话说了一半,司南梁突然感觉气氛不太对,尤其是家主身后的一个老者——记得他叫司南宏——和一个年轻女子,神色非常焦急。
“如今的娃娃还真是任性,我司南长政都来看比赛了,也不给我这个老头点面子。”司南长政苦笑着说。
“啊……”
司南梁这才发现,按理说司南家留到现在的选手有两个,一个是二小姐司南颖,一个是最近新冒出来的烨。可是只见二小姐,没见另一人……搞什么鬼?
“实在……万分抱歉!烨前两天就失踪了,到现在也没能发现!”宏老向司南长政深深鞠躬,心里早就把烨骂了千万遍——这么关键的时刻玩失踪是搞毛啊!不管你是自己跑了还是被人拐了,至少给我露张脸啊!
“哈!该不会她是怕了,趁早逃走了吧!”
嚣张的声音从殿门传来,众人回头一看,只见一群身穿西装的人走了进来,正是克莱昂家!为首的还是唐·克莱昂,身后是他的几个儿子,而唐的身边是个身穿礼服的老妇人,虽已满头白发,但不难看出她年轻时是个相当的美女。
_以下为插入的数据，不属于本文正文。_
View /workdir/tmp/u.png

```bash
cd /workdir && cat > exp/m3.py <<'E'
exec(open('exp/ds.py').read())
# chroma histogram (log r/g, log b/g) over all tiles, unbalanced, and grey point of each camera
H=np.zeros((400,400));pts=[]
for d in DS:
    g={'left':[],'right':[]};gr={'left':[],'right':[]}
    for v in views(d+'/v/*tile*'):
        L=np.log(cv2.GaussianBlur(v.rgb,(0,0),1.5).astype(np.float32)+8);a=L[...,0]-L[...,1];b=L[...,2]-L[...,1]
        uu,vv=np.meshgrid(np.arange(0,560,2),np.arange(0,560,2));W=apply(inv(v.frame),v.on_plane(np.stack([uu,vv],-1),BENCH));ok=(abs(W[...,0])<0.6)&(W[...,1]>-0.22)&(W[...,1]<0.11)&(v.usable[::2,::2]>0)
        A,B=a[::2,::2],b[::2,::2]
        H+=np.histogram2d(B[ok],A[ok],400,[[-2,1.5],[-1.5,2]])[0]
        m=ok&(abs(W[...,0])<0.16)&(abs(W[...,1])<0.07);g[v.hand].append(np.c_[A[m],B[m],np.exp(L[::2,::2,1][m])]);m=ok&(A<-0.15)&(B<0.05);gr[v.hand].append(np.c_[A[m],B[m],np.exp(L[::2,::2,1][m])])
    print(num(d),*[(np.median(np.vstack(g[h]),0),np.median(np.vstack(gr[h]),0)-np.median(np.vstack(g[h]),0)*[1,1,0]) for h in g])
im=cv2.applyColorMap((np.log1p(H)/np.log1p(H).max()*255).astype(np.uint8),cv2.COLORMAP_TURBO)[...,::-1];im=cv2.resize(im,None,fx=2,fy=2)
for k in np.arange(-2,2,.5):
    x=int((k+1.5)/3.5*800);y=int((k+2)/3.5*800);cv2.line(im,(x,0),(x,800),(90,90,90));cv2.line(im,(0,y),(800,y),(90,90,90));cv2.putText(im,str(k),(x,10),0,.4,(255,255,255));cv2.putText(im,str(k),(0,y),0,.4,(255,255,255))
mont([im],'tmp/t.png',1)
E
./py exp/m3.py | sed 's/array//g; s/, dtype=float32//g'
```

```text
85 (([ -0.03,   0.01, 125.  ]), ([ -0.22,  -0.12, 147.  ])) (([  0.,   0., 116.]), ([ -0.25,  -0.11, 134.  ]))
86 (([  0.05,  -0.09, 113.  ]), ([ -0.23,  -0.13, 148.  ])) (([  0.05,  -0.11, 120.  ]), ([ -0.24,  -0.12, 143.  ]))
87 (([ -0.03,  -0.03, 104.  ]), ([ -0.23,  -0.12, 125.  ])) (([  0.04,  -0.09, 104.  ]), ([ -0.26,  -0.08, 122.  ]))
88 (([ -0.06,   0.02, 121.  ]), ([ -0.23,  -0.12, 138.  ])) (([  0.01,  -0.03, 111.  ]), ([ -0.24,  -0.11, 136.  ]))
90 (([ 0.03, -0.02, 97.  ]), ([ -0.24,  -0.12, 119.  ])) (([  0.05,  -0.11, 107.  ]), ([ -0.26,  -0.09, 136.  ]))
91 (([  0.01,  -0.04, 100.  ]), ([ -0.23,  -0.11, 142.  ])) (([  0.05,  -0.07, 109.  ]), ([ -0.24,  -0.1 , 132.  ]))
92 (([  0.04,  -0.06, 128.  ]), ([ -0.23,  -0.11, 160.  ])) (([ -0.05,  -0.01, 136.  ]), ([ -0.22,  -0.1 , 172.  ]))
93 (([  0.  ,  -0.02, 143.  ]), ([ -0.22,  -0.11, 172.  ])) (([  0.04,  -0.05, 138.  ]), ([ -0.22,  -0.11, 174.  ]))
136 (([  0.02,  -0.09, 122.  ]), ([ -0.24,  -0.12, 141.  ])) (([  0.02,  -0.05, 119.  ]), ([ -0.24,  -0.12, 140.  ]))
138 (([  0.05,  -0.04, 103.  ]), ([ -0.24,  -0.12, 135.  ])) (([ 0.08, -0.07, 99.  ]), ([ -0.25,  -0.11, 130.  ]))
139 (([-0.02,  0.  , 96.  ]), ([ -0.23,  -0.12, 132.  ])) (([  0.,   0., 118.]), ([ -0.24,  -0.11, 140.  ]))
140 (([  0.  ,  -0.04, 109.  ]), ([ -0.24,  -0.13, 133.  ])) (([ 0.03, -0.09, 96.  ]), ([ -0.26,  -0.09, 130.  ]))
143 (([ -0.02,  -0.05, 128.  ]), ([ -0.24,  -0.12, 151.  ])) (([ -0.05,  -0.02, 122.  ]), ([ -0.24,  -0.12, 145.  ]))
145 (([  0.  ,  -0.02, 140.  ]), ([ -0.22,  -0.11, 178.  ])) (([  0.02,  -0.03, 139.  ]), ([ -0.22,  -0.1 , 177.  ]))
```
“放肆!皇宫之内,岂容你大声喧哗?”司南梁怒吼一声,他可是司南家人,没必要跟克莱昂家客气,而且这样也能顺便在家主面前表现一下。
“你、你竟然——”海顿一听,坐不住了,想过来跟司南梁理论。
“怎么了?难道你想包庇他们不成?”
“……啧!”
海顿皱着张苦逼脸,默默走向克莱昂家的众人,站到了唐的身后。
“好久不见啊,你真的来了,康妮·克莱昂……”
司南长政走向了克莱昂家,浑身上下都散发出慑人的威压,克莱昂家的每个人都不由自主后退了一步。
“好久不见啊,长政兄,当年家兄真是托·你·照·顾·了呢。”
老妇人——康妮·克莱昂是唯一一个没后退的人,她冷笑着直视司南长政,看着这个老冤家。
“维克托的事,就别提了吧,那都是克莱昂家自找的,你也好自为之……”司南长政摇了摇头,不再看她。